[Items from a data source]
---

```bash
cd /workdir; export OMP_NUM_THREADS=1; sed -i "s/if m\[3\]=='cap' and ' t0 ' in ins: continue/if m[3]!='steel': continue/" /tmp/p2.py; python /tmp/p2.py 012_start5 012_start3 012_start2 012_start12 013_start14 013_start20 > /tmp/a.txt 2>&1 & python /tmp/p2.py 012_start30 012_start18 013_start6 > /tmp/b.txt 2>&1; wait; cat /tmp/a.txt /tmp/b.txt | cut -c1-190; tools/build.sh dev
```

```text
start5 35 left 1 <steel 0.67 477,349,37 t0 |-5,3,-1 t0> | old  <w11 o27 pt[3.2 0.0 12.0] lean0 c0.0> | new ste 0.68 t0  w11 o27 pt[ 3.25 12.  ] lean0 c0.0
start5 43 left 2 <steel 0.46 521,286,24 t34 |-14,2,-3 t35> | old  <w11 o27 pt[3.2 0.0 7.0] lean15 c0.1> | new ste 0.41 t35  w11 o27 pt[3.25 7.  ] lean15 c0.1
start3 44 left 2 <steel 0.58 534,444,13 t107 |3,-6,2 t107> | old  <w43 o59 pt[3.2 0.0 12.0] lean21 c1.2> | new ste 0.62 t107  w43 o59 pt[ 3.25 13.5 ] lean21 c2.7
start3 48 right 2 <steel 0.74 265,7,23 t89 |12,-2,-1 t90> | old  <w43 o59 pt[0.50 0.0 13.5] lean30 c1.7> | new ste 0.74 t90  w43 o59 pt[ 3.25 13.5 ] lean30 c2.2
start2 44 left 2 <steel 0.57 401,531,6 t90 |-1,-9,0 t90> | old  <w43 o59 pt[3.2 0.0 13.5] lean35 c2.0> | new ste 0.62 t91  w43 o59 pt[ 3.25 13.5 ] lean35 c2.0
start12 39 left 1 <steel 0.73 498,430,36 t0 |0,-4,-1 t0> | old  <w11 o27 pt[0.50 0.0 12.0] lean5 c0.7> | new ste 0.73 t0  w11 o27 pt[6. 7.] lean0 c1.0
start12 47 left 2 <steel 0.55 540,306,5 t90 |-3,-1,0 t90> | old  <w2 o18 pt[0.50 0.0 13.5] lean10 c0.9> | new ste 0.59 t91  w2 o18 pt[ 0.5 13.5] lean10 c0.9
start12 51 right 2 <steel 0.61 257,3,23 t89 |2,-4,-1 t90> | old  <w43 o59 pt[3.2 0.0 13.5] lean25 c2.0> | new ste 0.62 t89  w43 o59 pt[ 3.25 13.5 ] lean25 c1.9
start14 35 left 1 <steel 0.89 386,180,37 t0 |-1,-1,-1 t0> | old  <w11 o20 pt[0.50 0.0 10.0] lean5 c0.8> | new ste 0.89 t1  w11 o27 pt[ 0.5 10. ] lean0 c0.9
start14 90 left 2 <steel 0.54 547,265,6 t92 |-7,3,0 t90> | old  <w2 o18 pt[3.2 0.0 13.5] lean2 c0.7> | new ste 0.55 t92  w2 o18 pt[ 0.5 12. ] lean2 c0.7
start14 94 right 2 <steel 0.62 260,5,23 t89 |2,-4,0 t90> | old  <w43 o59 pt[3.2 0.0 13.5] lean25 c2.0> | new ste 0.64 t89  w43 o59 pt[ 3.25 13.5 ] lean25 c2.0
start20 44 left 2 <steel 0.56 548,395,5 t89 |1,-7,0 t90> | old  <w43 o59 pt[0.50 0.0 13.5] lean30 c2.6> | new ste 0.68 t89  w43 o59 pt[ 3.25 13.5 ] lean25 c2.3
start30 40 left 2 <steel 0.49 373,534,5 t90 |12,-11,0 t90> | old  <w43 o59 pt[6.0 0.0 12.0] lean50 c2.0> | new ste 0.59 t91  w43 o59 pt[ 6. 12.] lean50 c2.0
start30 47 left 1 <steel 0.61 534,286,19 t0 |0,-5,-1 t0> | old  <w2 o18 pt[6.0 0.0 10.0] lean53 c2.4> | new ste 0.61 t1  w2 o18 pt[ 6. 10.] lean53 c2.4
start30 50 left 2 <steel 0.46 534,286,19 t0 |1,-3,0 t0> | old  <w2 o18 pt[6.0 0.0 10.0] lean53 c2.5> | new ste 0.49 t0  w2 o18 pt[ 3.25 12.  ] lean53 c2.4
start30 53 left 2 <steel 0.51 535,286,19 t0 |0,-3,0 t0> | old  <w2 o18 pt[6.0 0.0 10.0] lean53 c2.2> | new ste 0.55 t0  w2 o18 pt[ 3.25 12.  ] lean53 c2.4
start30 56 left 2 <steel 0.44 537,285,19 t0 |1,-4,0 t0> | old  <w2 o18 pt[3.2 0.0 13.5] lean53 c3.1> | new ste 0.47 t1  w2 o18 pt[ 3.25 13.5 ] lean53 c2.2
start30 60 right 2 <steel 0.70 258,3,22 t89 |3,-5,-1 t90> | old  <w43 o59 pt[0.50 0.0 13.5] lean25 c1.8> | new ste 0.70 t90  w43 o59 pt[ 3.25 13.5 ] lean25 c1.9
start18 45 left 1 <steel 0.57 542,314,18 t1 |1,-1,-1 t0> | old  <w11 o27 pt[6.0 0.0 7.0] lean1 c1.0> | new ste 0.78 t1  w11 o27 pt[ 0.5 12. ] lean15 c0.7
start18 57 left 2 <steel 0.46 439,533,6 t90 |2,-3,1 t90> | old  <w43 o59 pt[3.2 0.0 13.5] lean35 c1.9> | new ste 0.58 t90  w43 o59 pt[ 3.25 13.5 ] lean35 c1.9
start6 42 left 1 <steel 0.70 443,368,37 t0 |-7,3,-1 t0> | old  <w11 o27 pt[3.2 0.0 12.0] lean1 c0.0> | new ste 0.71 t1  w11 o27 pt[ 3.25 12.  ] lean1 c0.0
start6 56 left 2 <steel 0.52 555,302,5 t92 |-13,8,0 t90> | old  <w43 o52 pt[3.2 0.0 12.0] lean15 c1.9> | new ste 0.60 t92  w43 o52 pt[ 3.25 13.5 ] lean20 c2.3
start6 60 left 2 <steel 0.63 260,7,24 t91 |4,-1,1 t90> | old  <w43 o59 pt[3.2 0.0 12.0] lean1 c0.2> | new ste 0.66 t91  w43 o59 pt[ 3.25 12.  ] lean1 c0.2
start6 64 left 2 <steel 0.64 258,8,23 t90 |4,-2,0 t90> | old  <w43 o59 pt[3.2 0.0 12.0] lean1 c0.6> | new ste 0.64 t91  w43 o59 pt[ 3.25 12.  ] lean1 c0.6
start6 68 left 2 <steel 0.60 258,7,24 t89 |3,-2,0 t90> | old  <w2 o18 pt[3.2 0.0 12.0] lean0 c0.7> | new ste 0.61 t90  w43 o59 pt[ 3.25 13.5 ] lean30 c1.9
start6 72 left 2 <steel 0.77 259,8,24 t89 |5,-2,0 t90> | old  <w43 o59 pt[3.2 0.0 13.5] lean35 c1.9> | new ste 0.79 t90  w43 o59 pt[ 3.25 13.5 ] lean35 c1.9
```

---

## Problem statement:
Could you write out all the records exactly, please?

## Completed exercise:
```bash
cd /workdir; export OMP_NUM_THREADS=1; sed -i "s/if m\[3\]=='cap' and ' t0 ' in ins: continue/if m[3]!='steel': continue/" /tmp/p2.py; python /tmp/p2.py 012_start5 012_start3 012_start2 012_start12 013_start14 013_start20 > /tmp/a.txt 2>&1 & python /tmp/p2.py 012_start30 012_start18 013_start6 > /tmp/b.txt 2>&1; wait; cat /tmp/a.txt /tmp/b.txt | cut -c1-190; tools/build.sh dev
```

```text
start5 35 left 1 <steel 0.67 477,349,37 t0 |-5,3,-1 t0> | old  <w11 o27 pt[3.2 0.0 12.0] lean0 c0.0> | new ste 0.68 t0  w11 o27 pt[ 3.25 12.  ] lean0 c0.0
start5 43 left 2 <steel 0.46 521,286,24 t34 |-14,2,-3 t35> | old  <w11 o27 pt[3.2 0.0 7.0] lean15 c0.1> | new ste 0.41 t35  w11 o27 pt[3.25 7.  ] lean15 c0.1
start3 44 left 2 <steel 0.58 534,444,13 t107 |3,-6,2 t107> | old  <w43 o59 pt[3.2 0.0 12.0] lean21 c1.2> | new ste 0.62 t107  w43 o59 pt[ 3.25 13.5 ] lean21 c2.7
start3 48 right 2 <steel 0.74 265,7,23 t89 |12,-2,-1 t90> | old  <w43 o59 pt[0.50 0.0 13.5] lean30 c1.7> | new ste 0.74 t90  w43 o59 pt[ 3.25 13.5 ] lean30 c2.2
start2 44 left 2 <steel 0.57 401,531,6 t90 |-1,-9,0 t90> | old  <w43 o59 pt[3.2 0.0 13.5] lean35 c2.0> | new ste 0.62 t91  w43 o59 pt[ 3.25 13.5 ] lean35 c2.0
start12 39 left 1 <steel 0.73 498,430,36 t0 |0,-4,-1 t0> | old  <w11 o27 pt[0.50 0.0 12.0] lean5 c0.7> | new ste 0.73 t0  w11 o27 pt[6. 7.] lean0 c1.0
start12 47 left 2 <steel 0.55 540,306,5 t90 |-3,-1,0 t90> | old  <w2 o18 pt[0.50 0.0 13.5] lean10 c0.9> | new ste 0.59 t91  w2 o18 pt[ 0.5 13.5] lean10 c0.9
start12 51 right 2 <steel 0.61 257,3,23 t89 |2,-4,-1 t90> | old  <w43 o59 pt[3.2 0.0 13.5] lean25 c2.0> | new ste 0.62 t89  w43 o59 pt[ 3.25 13.5 ] lean25 c1.9
start14 35 left 1 <steel 0.89 386,180,37 t0 |-1,-1,-1 t0> | old  <w11 o20 pt[0.50 0.0 10.0] lean5 c0.8> | new ste 0.89 t1  w11 o27 pt[ 0.5 10. ] lean0 c0.9
start14 90 left 2 <steel 0.54 547,265,6 t92 |-7,3,0 t90> | old  <w2 o18 pt[3.2 0.0 13.5] lean2 c0.7> | new ste 0.55 t92  w2 o18 pt[ 0.5 12. ] lean2 c0.7
start14 94 right 2 <steel 0.62 260,5,23 t89 |2,-4,0 t90> | old  <w43 o59 pt[3.2 0.0 13.5] lean25 c2.0> | new ste 0.64 t89  w43 o59 pt[ 3.25 13.5 ] lean25 c2.0
start20 44 left 2 <steel 0.56 548,395,5 t89 |1,-7,0 t90> | old  <w43 o59 pt[0.50 0.0 13.5] lean30 c2.6> | new ste 0.68 t89  w43 o59 pt[ 3.25 13.5 ] lean25 c2.3
start30 40 left 2 <steel 0.49 373,534,5 t90 |12,-11,0 t90> | old  <w43 o59 pt[6.0 0.0 12.0] lean50 c2.0> | new ste 0.59 t91  w43 o59 pt[ 6. 12.] lean50 c2.0
start30 47 left 1 <steel 0.61 534,286,19 t0 |0,-5,-1 t0> | old  <w2 o18 pt[6.0 0.0 10.0] lean53 c2.4> | new ste 0.61 t1  w2 o18 pt[ 6. 10.] lean53 c2.4
start30 50 left 2 <steel 0.46 534,286,19 t0 |1,-3,0 t0> | old  <w2 o18 pt[6.0 0.0 10.0] lean53 c2.5> | new ste 0.49 t0  w2 o18 pt[ 3.25 12.  ] lean53 c2.4
start30 53 left 2 <steel 0.51 535,286,19 t0 |0,-3,0 t0> | old  <w2 o18 pt[6.0 0.0 10.0] lean53 c2.2> | new ste 0.55 t0  w2 o18 pt[ 3.25 12.  ] lean53 c2.4
start30 56 left 2 <steel 0.44 537,285,19 t0 |1,-4,0 t0> | old  <w2 o18 pt[3.2 0.0 13.5] lean53 c3.1> | new ste 0.47 t1  w2 o18 pt[ 3.25 13.5 ] lean53 c2.2
start30 60 right 2 <steel 0.70 258,3,22 t89 |3,-5,-1 t90> | old  <w43 o59 pt[0.50 0.0 13.5] lean25 c1.8> | new ste 0.70 t90  w43 o59 pt[ 3.25 13.5 ] lean25 c1.9
start18 45 left 1 <steel 0.57 542,314,18 t1 |1,-1,-1 t0> | old  <w11 o27 pt[6.0 0.0 7.0] lean1 c1.0> | new ste 0.78 t1  w11 o27 pt[ 0.5 12. ] lean15 c0.7
start18 57 left 2 <steel 0.46 439,533,6 t90 |2,-3,1 t90> | old  <w43 o59 pt[3.2 0.0 13.5] lean35 c1.9> | new ste 0.58 t90  w43 o59 pt[ 3.25 13.5 ] lean35 c1.9
start6 42 left 1 <steel 0.70 443,368,37 t0 |-7,3,-1 t0> | old  <w11 o27 pt[3.2 0.0 12.0] lean1 c0.0> | new ste 0.71 t1  w11 o27 pt[ 3.25 12.  ] lean1 c0.0
start6 56 left 2 <steel 0.52 555,302,5 t92 |-13,8,0 t90> | old  <w43 o52 pt[3.2 0.0 12.0] lean15 c1.9> | new ste 0.60 t92  w43 o52 pt[ 3.25 13.5 ] lean20 c2.3
start6 60 left 2 <steel 0.63 260,7,24 t91 |4,-1,1 t90> | old  <w43 o59 pt[3.2 0.0 12.0] lean1 c0.2> | new ste 0.66 t91  w43 o59 pt[ 3.25 12.  ] lean1 c0.2
start6 64 left 2 <steel 0.64 258,8,23 t90 |4,-2,0 t90> | old  <w43 o59 pt[3.2 0.0 12.0] lean1 c0.6> | new ste 0.64 t91  w43 o59 pt[ 3.25 12.  ] lean1 c0.6
start6 68 left 2 <steel 0.60 258,7,24 t89 |3,-2,0 t90> | old  <w2 o18 pt[3.2 0.0 12.0] lean0 c0.7> | new ste 0.61 t90  w43 o59 pt[ 3.25 13.5 ] lean30 c1.9
start6 72 left 2 <steel 0.77 259,8,24 t89 |5,-2,0 t90> | old  <w43 o59 pt[3.2 0.0 13.5] lean35 c1.9> | new ste 0.79 t90  w43 o59 pt[ 3.25 13.5 ] lean35 c1.9
```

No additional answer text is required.